Die iPhone-App von Römertopf bietet eine Sammlung von 50 Rezepten, die speziell für das Garen im Tontopf ausgelegt sind. In sechs Kategorien unterteilt finden sich Rezepte mit Fleisch, Geflügel und Fisch, zudem einige Anleitungen für die Zubereitung von Brot und Kuchen sowie leckerer Desserts. Vegetarier kommen auch auf ihre Kosten – 20% der enthaltenen Rezepte kommen ohne Fisch oder Fleisch aus.
„Römertopf steht für den traditionellen Ernährungsstil“ ist auf der Webseite zu lesen, und dieses Motto lässt sich gut auf die Präsentation der App und die Inhalte übertragen. Ein modernes Design wird gemieden, die App fügt sich wunderbar in die globale Präsentation der Marke ein: Alles sieht ein wenig angestaubt aus.
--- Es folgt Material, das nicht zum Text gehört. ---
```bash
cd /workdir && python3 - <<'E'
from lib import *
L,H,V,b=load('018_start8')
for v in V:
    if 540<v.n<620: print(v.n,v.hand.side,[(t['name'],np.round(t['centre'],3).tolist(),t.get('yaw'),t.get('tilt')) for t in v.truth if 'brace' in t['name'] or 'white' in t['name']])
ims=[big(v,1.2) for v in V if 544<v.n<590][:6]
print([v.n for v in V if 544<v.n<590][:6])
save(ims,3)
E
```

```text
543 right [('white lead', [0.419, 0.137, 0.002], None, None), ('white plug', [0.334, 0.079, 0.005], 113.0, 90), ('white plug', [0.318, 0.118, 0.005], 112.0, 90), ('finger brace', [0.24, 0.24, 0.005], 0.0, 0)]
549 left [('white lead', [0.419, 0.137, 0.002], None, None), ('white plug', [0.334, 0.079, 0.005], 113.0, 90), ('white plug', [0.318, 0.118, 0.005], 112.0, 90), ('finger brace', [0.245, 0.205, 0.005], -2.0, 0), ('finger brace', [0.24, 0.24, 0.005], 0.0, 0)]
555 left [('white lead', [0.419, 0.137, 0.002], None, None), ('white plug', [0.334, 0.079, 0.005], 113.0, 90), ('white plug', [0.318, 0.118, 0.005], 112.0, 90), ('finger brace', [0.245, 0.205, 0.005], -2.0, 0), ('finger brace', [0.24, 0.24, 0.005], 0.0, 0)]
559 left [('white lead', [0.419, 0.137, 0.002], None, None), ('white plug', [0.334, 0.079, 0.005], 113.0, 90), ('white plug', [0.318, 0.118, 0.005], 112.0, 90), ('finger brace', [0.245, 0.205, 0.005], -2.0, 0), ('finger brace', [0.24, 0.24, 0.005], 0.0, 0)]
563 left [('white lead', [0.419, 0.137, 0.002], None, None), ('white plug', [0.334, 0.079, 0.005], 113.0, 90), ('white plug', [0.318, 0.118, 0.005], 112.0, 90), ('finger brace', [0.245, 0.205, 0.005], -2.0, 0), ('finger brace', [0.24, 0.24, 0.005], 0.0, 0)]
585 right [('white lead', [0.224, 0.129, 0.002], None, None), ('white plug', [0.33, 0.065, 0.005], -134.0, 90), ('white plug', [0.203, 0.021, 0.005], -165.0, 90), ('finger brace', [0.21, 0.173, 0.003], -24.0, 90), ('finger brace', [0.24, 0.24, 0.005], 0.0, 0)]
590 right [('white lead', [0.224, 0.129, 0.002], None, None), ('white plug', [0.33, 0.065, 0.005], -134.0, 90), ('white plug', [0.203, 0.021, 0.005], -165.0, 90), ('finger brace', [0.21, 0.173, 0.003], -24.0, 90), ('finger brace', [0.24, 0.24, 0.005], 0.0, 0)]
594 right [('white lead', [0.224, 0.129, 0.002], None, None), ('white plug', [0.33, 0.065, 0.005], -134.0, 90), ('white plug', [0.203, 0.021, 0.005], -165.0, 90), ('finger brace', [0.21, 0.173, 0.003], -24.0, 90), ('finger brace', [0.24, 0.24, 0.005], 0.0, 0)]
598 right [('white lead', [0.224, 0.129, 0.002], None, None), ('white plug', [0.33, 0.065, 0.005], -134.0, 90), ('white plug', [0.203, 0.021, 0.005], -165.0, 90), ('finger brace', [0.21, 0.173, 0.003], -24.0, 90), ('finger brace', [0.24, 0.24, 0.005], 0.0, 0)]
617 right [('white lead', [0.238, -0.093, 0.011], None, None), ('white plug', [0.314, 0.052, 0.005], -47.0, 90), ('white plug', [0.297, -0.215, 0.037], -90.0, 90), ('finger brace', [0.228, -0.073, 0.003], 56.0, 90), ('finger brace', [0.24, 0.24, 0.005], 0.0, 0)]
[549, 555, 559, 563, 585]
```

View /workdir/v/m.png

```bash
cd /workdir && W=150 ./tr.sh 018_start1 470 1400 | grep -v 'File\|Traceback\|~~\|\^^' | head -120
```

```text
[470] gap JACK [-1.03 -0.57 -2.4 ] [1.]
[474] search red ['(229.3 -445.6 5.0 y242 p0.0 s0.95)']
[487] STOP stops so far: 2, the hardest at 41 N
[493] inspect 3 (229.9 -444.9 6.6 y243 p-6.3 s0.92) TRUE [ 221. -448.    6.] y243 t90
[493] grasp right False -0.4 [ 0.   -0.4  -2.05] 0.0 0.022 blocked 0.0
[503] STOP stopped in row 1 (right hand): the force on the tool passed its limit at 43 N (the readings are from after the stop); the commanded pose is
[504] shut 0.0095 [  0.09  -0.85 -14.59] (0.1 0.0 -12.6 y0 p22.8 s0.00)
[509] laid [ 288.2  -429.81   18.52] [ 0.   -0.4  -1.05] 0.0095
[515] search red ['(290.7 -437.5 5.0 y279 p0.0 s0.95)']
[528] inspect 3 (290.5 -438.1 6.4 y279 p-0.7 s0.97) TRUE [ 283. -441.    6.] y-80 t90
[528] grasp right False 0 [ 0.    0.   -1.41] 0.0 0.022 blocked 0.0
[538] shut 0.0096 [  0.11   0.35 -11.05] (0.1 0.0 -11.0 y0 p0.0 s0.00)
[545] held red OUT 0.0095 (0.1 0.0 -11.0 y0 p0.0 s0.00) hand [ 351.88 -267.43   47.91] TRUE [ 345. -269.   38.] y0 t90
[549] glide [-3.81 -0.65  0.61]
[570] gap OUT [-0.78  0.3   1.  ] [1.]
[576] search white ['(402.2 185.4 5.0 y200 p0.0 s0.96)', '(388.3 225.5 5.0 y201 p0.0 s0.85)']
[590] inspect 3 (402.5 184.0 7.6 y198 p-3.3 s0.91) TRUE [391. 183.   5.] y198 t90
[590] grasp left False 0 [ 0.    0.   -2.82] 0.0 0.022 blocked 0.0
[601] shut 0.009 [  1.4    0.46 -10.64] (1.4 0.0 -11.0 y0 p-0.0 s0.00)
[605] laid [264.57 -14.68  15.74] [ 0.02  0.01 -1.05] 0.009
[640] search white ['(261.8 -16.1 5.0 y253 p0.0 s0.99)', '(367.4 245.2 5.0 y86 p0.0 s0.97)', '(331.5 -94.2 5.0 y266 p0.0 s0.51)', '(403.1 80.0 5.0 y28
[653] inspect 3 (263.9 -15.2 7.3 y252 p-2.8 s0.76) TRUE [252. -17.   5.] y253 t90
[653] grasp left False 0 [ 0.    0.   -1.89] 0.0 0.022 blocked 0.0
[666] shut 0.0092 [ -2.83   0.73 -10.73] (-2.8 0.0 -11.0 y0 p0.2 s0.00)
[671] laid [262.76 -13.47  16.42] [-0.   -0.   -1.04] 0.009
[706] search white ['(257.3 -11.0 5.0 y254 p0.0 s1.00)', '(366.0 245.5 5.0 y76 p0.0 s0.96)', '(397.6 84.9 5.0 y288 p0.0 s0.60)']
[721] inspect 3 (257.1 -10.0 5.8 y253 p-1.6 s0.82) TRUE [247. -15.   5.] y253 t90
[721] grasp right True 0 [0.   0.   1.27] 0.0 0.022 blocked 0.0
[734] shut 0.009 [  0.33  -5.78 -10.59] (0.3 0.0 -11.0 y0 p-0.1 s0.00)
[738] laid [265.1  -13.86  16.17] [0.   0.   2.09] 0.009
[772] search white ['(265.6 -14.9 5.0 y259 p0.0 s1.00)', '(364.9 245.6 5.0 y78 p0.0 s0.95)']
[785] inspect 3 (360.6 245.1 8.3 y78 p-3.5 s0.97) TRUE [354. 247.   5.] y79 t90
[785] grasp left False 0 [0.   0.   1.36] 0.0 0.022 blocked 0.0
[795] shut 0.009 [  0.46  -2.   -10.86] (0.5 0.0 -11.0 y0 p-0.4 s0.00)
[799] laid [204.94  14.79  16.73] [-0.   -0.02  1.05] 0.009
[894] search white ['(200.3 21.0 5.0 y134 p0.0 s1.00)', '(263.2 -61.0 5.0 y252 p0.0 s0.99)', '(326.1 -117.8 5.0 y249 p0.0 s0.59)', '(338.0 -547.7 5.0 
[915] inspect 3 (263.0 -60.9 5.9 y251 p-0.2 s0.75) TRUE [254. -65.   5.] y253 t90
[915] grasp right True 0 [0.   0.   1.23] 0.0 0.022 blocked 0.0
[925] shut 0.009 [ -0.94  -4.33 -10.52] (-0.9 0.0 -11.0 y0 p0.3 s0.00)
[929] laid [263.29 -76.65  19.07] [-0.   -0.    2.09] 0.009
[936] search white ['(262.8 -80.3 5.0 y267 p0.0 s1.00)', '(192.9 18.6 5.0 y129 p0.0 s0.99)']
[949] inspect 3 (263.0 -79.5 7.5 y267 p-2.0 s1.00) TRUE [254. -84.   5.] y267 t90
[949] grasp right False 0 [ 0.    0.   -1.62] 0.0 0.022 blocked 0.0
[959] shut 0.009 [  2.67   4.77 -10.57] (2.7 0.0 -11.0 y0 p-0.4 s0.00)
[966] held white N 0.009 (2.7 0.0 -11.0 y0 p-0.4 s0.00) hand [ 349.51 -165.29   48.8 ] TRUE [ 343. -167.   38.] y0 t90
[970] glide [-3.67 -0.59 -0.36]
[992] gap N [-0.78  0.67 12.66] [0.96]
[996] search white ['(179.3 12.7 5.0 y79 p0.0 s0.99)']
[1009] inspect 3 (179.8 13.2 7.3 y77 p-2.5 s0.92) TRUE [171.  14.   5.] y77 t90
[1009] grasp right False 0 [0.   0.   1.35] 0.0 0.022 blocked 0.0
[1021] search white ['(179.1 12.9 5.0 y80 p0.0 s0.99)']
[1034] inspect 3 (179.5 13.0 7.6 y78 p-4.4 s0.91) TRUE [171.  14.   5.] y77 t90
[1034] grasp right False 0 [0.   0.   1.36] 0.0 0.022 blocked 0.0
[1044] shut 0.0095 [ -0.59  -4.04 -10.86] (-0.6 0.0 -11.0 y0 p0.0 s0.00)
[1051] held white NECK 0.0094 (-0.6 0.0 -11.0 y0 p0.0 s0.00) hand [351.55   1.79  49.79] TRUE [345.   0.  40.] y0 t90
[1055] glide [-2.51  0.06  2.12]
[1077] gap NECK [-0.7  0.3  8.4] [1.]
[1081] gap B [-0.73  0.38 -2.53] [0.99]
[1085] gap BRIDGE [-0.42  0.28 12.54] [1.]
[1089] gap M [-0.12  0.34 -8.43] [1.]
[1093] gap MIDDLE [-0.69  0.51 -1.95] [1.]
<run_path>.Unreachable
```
Für mich Digital-Junkie mutet die App wie ein Relikt aus Anfangszeiten des Internet an – ich muss mich immer wieder an die Gesamtpräsentation der Marke erinnern – und die ist stringent.
Design und Usability
Und so verwundert es auch nicht, dass das Design eher schlicht gehalten und selbst auf die Benutzung von gelernten Standard-Apple-Elementen (Wie einer Basisnavigationsleiste) verzichtet. Nach dem Startscreen kann der Benutzer in den Rezepten alphabetisch oder über die Kategorien browsen, zudem stehen in einer Navigationsleiste Funktionen wie eine Einkaufsliste und Know-How über die Benutzung des Römertopfs zu Verfügung. Eine integrierte Suche vermisse ich ebenso wie eine Anzeigemöglichkeit der Rezepte nach Zubereitungsdauer oder Schwierigkeit.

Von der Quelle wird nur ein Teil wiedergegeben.